(22 marzo 2010) L'accordo quadro firmato venerdì scorso 19 marzo, alla presenza del Direttore regionale all'agricoltura Valtiero Mazzotti e dei rappresentanti delle Organizzazioni Professionali agricole regionali, definisce le condizioni perla gestione dei vitelli da ristallo inseriti nel circuito IGP Vitellone Bianco dell'Appennino Centrale, con particolare riferimento a quelli di razza bovina Romagnola, nel territorio dell'Emilia-Romagna, per gli anni 2010 e 2011.
Tra i diversi punti che caratterizzano l'accordo, un interesse particolare merita l'attenzione alla corretta ed efficace programmazione della fase di vendita ed acquisto, col supporto dell'Organizzazione Produttori Bovinitaly, dei vitelli da ristallo.

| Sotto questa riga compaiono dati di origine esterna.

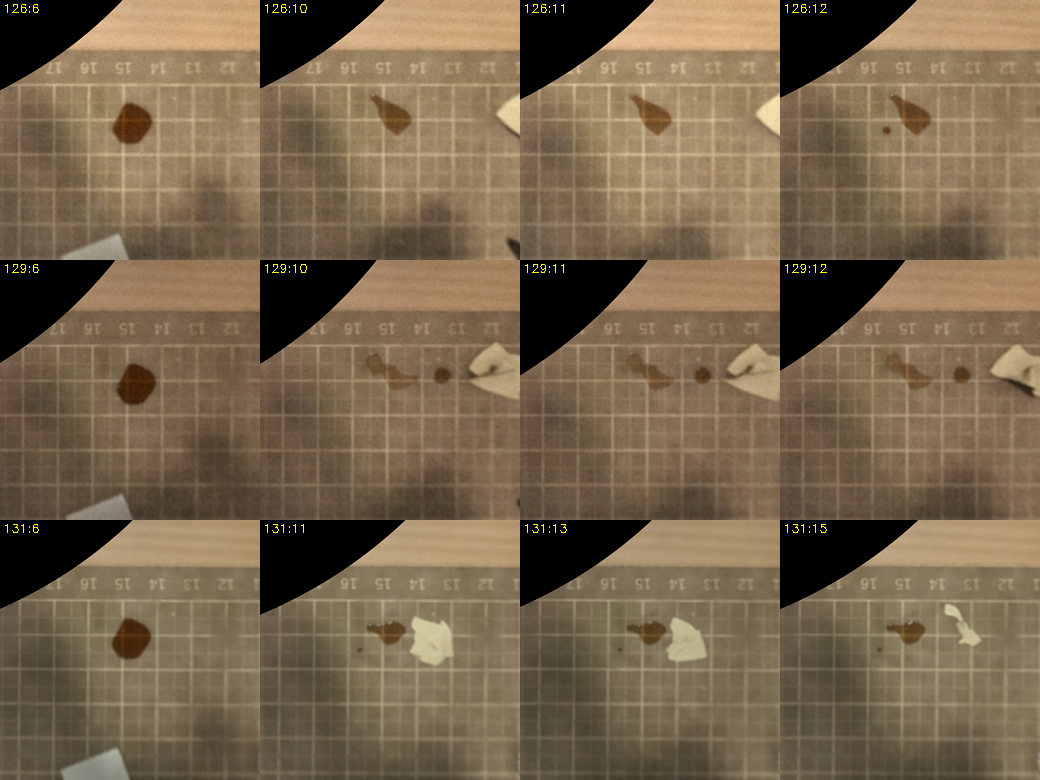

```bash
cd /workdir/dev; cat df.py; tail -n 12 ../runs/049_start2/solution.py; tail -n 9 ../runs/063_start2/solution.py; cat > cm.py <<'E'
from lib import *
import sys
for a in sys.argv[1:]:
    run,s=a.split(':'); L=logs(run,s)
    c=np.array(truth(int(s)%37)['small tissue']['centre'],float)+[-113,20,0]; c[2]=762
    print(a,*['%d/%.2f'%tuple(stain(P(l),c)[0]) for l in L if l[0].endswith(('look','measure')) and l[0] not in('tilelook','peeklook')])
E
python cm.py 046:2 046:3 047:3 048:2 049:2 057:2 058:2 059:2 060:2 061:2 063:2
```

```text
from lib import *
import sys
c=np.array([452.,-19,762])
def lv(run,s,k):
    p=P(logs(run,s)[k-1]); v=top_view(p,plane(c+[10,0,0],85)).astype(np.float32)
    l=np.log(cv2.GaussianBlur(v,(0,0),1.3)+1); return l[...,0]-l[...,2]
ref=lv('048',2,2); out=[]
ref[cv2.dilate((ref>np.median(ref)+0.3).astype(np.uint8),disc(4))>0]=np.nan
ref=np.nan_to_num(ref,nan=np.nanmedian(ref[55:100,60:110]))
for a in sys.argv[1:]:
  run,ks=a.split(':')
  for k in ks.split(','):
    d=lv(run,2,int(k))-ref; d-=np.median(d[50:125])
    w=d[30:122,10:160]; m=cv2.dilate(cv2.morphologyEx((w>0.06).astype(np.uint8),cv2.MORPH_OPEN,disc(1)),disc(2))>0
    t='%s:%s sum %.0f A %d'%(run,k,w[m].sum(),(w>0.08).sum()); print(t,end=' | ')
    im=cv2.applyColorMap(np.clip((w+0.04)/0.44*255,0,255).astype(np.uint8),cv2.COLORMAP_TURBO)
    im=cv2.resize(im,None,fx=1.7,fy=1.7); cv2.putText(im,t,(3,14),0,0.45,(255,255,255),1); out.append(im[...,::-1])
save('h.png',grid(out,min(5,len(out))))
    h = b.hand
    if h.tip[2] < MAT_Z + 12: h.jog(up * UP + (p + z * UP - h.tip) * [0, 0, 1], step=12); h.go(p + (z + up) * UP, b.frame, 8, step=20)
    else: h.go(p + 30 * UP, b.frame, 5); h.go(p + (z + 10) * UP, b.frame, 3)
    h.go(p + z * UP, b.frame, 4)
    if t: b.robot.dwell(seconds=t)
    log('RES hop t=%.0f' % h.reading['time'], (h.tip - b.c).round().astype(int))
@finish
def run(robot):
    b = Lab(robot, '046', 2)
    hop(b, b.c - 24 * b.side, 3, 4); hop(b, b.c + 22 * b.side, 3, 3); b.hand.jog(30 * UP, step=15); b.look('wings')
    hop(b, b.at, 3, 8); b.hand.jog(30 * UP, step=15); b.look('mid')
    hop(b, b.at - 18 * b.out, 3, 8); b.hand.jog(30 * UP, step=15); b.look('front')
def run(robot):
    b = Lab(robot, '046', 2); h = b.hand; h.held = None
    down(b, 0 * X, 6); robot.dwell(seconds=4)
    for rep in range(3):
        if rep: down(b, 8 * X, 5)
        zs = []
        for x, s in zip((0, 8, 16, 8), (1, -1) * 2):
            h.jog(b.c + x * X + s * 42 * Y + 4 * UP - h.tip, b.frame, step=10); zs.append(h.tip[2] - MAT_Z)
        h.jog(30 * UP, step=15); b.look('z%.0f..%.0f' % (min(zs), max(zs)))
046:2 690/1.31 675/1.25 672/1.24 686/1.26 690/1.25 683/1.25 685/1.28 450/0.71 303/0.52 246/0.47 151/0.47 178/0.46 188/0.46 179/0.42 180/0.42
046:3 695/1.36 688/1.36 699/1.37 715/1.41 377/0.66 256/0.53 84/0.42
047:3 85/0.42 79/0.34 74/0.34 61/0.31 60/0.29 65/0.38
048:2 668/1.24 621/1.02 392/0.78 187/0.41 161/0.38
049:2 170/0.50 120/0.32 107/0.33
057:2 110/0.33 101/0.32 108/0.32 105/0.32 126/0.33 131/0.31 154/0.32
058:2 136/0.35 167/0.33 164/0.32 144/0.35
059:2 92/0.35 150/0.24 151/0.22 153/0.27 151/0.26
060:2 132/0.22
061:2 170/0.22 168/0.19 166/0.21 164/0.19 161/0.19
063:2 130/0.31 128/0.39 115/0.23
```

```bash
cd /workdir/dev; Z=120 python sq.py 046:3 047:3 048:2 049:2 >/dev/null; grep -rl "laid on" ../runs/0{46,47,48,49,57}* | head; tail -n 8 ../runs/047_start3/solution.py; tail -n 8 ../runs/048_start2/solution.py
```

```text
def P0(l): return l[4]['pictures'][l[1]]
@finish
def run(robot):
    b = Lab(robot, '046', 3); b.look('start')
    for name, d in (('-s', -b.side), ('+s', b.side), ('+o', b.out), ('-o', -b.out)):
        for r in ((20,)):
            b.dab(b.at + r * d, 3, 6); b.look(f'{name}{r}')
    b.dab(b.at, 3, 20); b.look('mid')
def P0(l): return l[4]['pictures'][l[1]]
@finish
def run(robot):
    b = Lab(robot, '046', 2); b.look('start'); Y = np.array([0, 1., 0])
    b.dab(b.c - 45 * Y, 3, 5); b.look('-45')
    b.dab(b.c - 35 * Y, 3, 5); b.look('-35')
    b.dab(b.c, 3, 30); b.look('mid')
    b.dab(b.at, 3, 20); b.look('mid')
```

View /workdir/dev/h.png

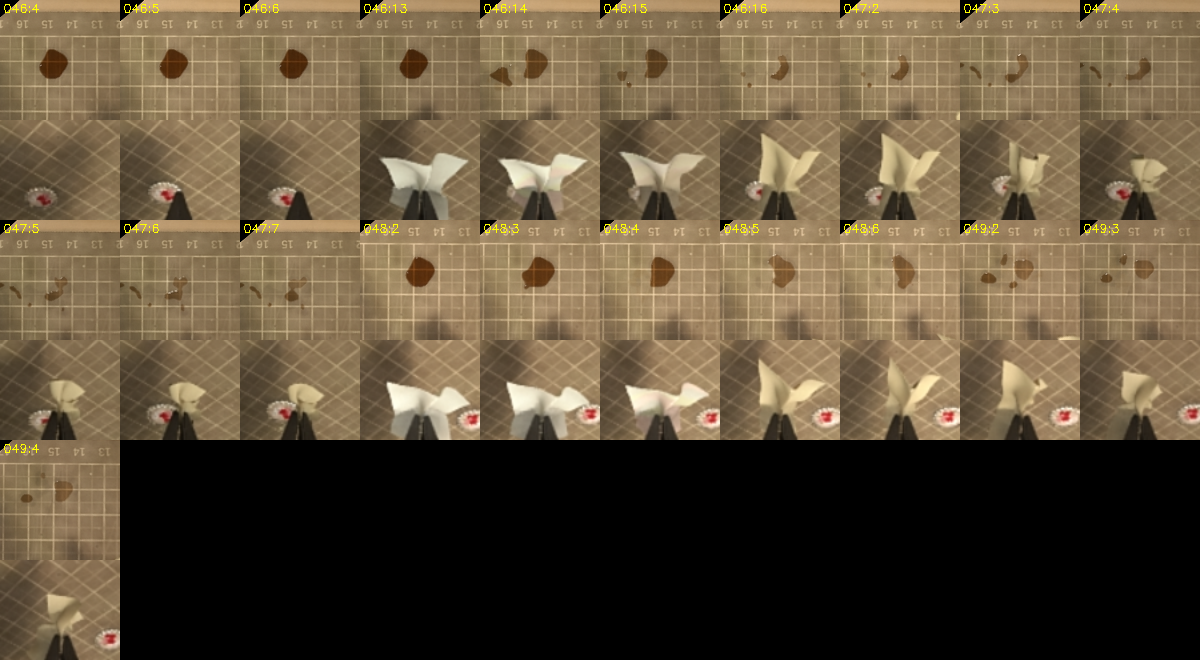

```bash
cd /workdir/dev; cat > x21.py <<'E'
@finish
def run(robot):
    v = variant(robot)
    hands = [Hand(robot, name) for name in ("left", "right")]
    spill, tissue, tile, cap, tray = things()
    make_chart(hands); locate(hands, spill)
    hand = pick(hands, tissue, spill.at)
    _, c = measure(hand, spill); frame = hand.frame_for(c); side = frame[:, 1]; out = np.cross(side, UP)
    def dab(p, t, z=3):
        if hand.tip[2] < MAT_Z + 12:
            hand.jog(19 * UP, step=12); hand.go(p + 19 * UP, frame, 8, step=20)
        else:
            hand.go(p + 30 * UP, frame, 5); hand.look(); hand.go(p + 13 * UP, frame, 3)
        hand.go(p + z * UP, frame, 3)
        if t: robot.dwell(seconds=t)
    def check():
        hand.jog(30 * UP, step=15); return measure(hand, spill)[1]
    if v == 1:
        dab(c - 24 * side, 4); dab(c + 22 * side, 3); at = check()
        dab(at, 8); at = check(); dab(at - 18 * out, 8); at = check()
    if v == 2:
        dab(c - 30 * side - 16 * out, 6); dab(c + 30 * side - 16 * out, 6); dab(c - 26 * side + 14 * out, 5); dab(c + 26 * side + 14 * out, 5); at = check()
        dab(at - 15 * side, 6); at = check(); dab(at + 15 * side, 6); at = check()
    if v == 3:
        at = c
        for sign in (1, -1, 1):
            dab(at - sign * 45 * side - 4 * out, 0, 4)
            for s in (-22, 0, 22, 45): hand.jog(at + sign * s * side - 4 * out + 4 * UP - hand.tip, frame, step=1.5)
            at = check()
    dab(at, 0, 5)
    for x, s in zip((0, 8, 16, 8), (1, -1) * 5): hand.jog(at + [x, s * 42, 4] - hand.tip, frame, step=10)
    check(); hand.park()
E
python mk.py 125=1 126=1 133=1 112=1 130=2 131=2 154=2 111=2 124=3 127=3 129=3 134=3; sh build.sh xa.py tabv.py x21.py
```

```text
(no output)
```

Le necessarie informazioni sia da parte dei venditori sia dagli acquirenti, andranno a definire programmi annuali preventivi di consegne e ritiri, indicativamente per 1.000 - 2.500 capi annui, coordinati tra loro.
Altro aspetto di estrema importanza è la costituzione di una Commissione paritetica, composta da venditori ed acquirenti, con il compito di definire un prezzo orientativo del vitello da ristallo collegato ai principali fattori economici della filiera e ad altri parametri di qualità indicati per esteso nell'accordo, a garanzia delle operazioni di compravendita.
Infine la coesione che si formalizza tra i diversi soggetti della filiera del ristallo dei vitelli di razza bovina Romagnola, è condizione di grande rilievo per la crescente specializzazione produttiva tra le diverse tipologie di allevatori, necessaria per mantenere ed accrescere i livelli di produzione e qualità che la razza Romagnola ha saputo raggiungere, anche grazie all'azione di promozione legata all'IGP "Vitellone Bianco dell'Appennino Centrale".
Il ruolo fondamentale nell'accordo della O.P. BOVINITALY S.R.L., che raggruppa la gran parte degli operatori del settore, garantisce anche, oltre ai punti sopra citati, l'avvio di un sistema di assistenza tecnica e contrattuale a supporto dell'accordo quadro stesso.
La Regione Emilia-Romagna sostiene gli interventi che favoriscono la maggior competitività del sistema agroalimentare, anche attraverso relazioni interprofessionali positive come quella che ha portato a questo accordo quadro, ed intende fornire un efficace supporto nell'ambito delle politiche regionali, come già avvenuto con i progetti di filiera nel presente Piano regionale di Sviluppo Rurale, e come avviene con gli interventi di assistenza tecnica e di divulgazione, previsti dalla L.R. 28/98 e in quelli riconducibili allo sviluppo di attività commerciale, contrattuale e tecnico-economica che hanno per riferimento la L.R. 24/00.